Saturday 13 September ENEABBA
Rained
overnight so packing up was a bit messy but not as bad as on Thursday. I am running out of steam and getting sick of
continual movement. Drove to Coalseam
Nature Reserve with attractions of wildflowers (poor cf to Mullewa), Irwin R
(mostly sandbanks) and layered cliff.
Overcast and windy; stayed only 10 minutes. On to Dongara to shop before going to Western
Flora caravan park.
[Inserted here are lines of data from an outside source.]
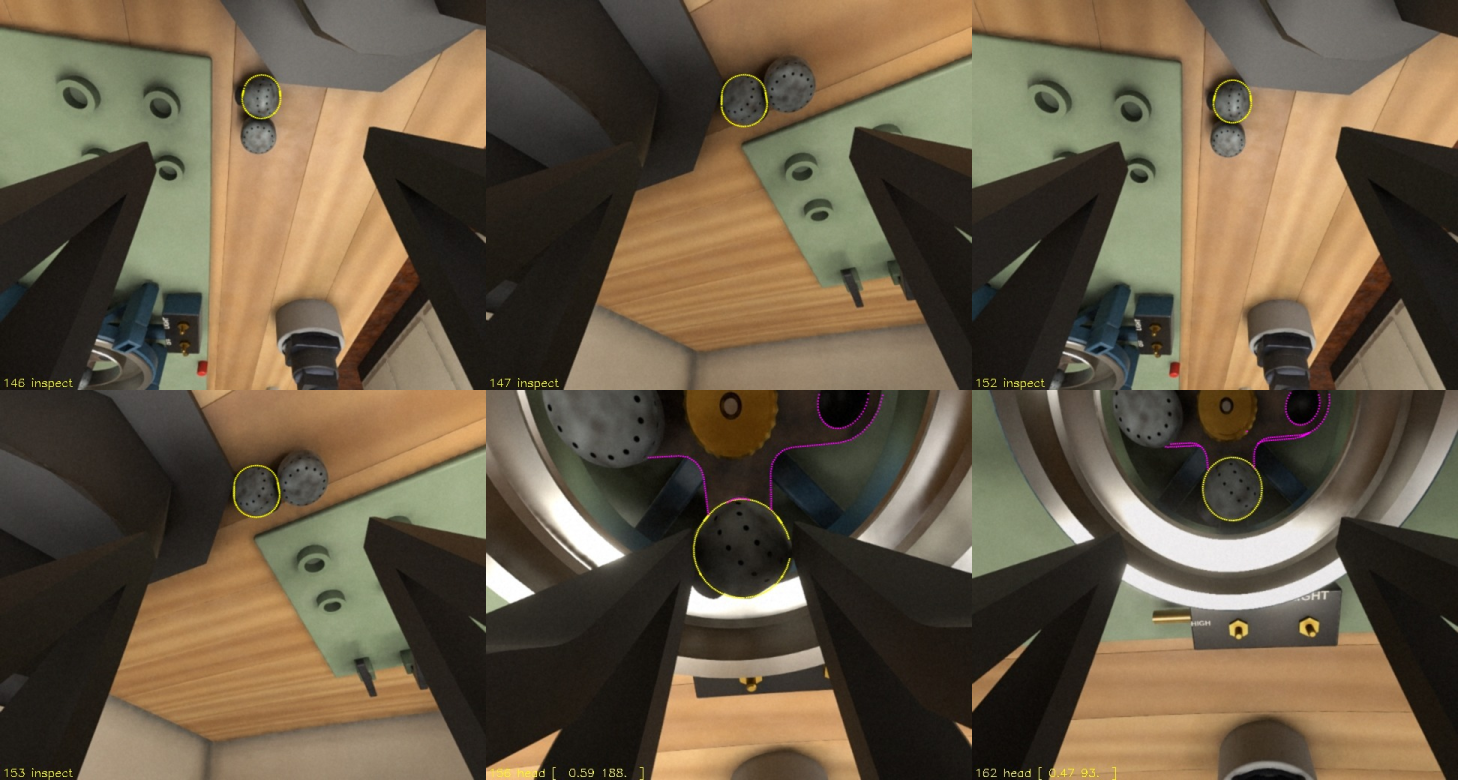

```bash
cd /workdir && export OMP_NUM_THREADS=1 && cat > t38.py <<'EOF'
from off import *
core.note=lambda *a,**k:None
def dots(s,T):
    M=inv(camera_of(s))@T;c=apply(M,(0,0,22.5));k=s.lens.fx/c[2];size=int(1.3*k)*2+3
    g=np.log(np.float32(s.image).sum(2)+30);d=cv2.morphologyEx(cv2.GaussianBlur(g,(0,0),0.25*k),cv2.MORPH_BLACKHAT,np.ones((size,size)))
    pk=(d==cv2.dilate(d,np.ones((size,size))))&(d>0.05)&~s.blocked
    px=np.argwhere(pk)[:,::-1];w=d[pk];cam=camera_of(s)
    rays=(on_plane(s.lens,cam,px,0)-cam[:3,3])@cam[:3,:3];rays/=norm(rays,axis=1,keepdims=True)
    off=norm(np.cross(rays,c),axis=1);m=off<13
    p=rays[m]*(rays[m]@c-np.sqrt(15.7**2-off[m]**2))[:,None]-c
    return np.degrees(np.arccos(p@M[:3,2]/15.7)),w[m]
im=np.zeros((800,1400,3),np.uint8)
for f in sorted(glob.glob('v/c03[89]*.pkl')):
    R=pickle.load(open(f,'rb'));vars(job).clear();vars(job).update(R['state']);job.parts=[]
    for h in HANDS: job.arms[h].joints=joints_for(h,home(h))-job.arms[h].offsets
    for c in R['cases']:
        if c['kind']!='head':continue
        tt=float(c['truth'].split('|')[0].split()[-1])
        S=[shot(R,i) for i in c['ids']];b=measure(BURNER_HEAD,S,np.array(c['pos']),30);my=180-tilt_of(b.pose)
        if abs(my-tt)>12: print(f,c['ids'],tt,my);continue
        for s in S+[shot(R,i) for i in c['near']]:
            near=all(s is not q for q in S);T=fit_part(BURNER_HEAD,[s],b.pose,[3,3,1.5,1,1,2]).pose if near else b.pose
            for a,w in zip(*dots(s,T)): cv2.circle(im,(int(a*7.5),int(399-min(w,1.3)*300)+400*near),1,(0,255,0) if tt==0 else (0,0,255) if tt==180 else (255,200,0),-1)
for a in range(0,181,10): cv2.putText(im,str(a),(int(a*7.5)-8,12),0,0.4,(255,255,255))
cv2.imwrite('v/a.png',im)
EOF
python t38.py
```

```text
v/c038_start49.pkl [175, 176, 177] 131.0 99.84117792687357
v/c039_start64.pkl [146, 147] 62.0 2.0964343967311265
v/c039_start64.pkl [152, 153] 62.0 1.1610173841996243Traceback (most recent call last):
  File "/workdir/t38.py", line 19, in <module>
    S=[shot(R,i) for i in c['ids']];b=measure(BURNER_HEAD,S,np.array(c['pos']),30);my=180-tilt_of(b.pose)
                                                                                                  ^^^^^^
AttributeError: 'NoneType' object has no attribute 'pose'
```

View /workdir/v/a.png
Drove to lookout at mouth of
Irwin R expecting nothing, but saw several white casuarinas dotted with little
pied cormorants.
Adjoining nature trail
featured a bird hide 650m away - couldn't resist that walk and was rewarded
with sightings of variegated wrens, grey currawong and grey reef egret.
Warmly greeted
at caravan park and booked in for roast chicken dinner, preceded by guided walk at 4:30
and slide show afterwards.
Learned a lot
about pollination and influences on growth.
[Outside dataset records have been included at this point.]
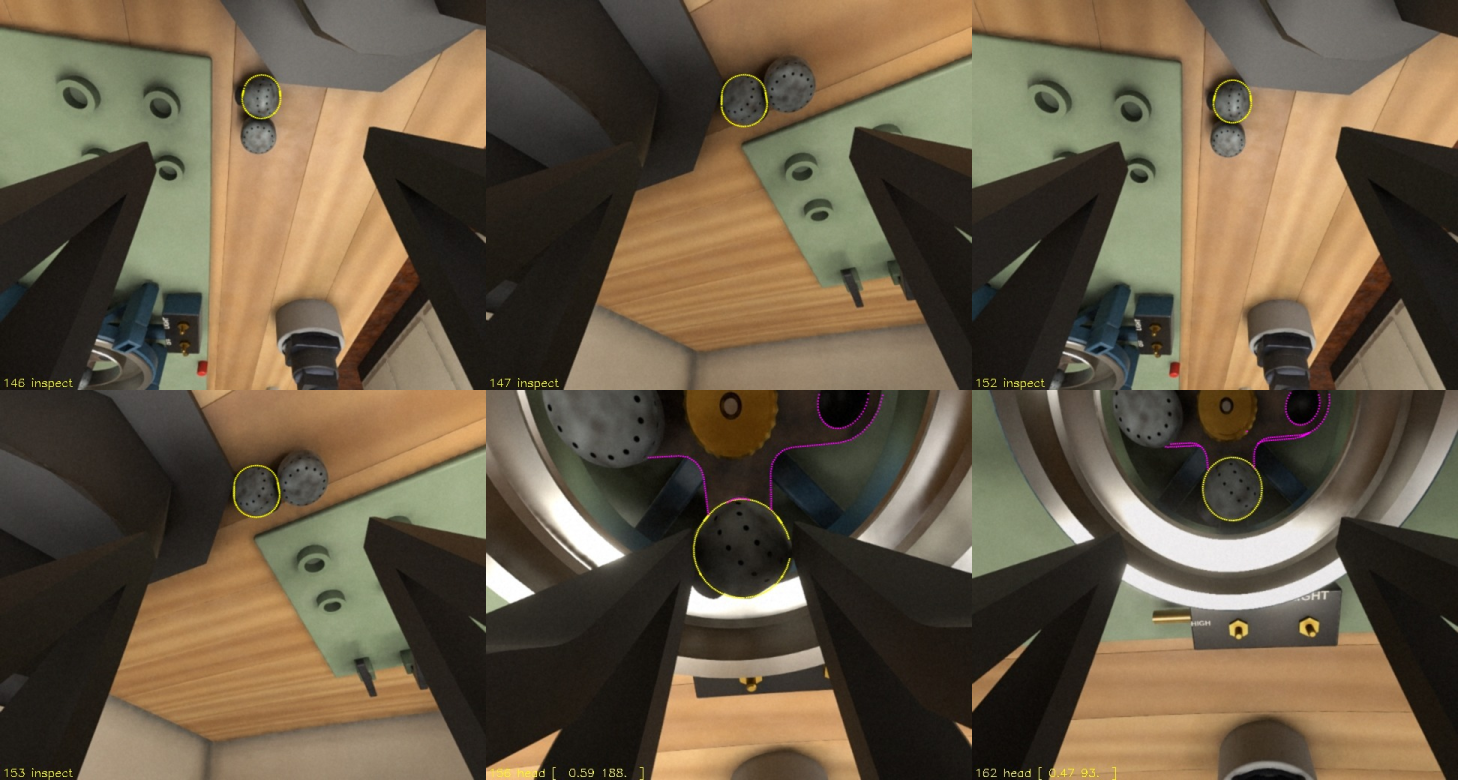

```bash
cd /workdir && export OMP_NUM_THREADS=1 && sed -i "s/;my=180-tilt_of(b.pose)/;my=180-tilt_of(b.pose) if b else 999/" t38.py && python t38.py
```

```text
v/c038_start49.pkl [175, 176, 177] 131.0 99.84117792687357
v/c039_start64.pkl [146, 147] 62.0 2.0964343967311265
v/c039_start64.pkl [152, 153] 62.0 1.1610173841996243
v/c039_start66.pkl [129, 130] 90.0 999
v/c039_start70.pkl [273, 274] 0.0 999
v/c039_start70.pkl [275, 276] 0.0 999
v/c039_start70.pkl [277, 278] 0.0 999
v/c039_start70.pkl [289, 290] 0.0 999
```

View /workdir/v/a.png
Red flowers are bird pollinated,
yellow centred flowers by insects (centres go red/pink once pollinated), white
perfumed flowers by night-flying moths.
Petal is a
landing pad for insects who see in ultra violet spectrum. Kangaroo paws – stem bent back so bird can
perch to feed down tube – reproductive organs on underside so pollen rubs off
on bird’s head.
Check the
nectar site on a grevillea – bird has to get pollen on it.
Plant
toxicologist said red flowers contain cyanide – red a danger signal to
kangaroos.
Hibbertia – wind pollination; each hair
attached to one ovary cell; not one seed has same male parent. Algae on pollen in stratosphere.
Hakea spatulfolia Uses smell -
pollinated by flies. Purple flower
deep in leaves; opens as male, turns female.
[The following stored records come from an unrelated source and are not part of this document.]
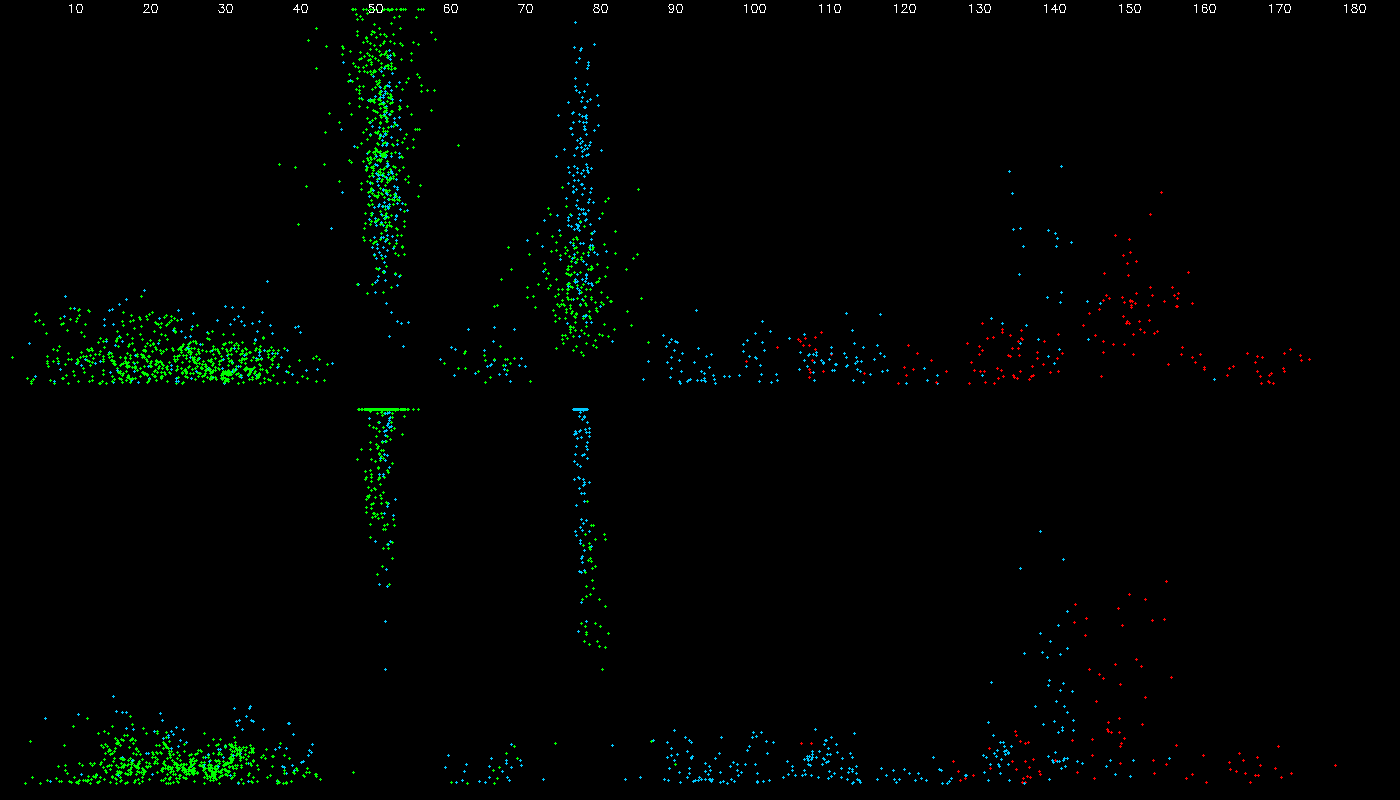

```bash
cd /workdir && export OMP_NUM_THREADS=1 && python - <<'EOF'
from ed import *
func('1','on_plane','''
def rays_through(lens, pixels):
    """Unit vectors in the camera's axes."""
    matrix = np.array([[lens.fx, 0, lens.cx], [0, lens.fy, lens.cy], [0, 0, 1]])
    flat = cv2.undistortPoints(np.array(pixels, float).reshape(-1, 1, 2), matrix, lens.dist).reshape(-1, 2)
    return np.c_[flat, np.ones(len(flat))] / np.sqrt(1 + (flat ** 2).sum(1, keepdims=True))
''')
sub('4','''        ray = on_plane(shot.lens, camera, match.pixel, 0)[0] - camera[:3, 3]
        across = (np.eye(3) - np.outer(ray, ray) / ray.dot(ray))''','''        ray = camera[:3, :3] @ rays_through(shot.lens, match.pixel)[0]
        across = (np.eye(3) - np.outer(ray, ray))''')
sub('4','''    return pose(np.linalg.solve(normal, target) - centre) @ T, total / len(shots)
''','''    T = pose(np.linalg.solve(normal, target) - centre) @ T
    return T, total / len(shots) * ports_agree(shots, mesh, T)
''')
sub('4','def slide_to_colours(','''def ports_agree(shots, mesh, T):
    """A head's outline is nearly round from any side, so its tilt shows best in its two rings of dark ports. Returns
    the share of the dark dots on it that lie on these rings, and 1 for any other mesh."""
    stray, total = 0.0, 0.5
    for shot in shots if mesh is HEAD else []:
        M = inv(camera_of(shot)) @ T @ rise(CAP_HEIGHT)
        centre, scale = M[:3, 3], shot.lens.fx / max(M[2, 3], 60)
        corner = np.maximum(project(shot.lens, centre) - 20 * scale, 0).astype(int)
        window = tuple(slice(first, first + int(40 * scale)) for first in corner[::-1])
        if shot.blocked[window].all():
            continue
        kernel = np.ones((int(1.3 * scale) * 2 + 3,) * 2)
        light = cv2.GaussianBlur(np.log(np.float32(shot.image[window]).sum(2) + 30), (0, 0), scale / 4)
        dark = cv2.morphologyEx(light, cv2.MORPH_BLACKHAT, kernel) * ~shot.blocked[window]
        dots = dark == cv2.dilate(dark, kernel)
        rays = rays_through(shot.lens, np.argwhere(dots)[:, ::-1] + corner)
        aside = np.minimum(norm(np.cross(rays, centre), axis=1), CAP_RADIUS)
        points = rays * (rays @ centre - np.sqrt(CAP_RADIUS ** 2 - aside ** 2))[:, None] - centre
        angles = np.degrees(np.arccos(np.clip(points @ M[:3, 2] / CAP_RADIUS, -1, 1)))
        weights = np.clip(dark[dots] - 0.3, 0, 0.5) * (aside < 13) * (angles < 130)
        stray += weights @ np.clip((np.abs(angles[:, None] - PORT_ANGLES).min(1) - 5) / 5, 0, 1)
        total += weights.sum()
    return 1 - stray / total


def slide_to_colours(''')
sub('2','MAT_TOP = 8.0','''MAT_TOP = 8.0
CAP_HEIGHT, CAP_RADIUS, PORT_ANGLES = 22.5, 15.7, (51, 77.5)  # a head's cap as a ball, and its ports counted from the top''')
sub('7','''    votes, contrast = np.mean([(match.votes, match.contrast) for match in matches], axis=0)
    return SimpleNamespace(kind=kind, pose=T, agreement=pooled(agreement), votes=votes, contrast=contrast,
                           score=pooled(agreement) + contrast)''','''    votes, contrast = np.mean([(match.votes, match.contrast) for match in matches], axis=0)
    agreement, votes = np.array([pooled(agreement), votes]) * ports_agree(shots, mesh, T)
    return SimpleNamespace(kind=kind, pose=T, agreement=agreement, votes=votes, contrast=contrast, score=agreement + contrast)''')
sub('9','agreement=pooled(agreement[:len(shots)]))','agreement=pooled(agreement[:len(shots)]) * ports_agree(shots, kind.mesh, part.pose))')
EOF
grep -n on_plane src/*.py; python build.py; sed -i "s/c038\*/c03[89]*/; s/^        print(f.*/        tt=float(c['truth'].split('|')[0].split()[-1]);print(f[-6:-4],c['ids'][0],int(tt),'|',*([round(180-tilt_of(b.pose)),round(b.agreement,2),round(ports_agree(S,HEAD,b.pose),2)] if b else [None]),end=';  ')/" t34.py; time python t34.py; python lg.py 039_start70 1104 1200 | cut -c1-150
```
Female stigma keeps tip out of the road so no self-pollination.
Banksias – new
growth starts under cone. Cockatoos
break off cone, not branch.
Draw a line
from just above Kalbarri to Esperance – one side is dry – mallee/acacias &
3-5m between plants; after rain, everlastings bloom. More rain on other side leads to heath. Here = N heathlands; 2000 sp in 40 sq km.
16 sp.
Drosera, 3 Casuarinas on property. Sedge found here with seeds 3x nutritive
value of wheat.
Ants 30
sp. Day workers and night workers block
each others’ holes.
Here there are
300 different native bee species (1200 in Australia). A solitary bee – around
12 females club together to dig burrow; each one makes a branch. Male bees only
use flowers to sleep. There is a native
bee specific to each Conospermum.
Sunday 14 September ENEABBA
Walked 6km
around the 160 acre property, to the brown narrow Arrowsmith River, with
overhanging cream melaleuca shrubs.
Joined Alan
again for the 4:30pm wildflower walk. He
knew we had done it last night and I think deliberately went a different route
and added other elements, aided by Roxy, his grey kangaroo helpmate. Roxy kept scratching herself and at one point
Alan helped by detaching a tick from her and giving it to her. She ate it with relish. We later found a few kangaroo ticks on us.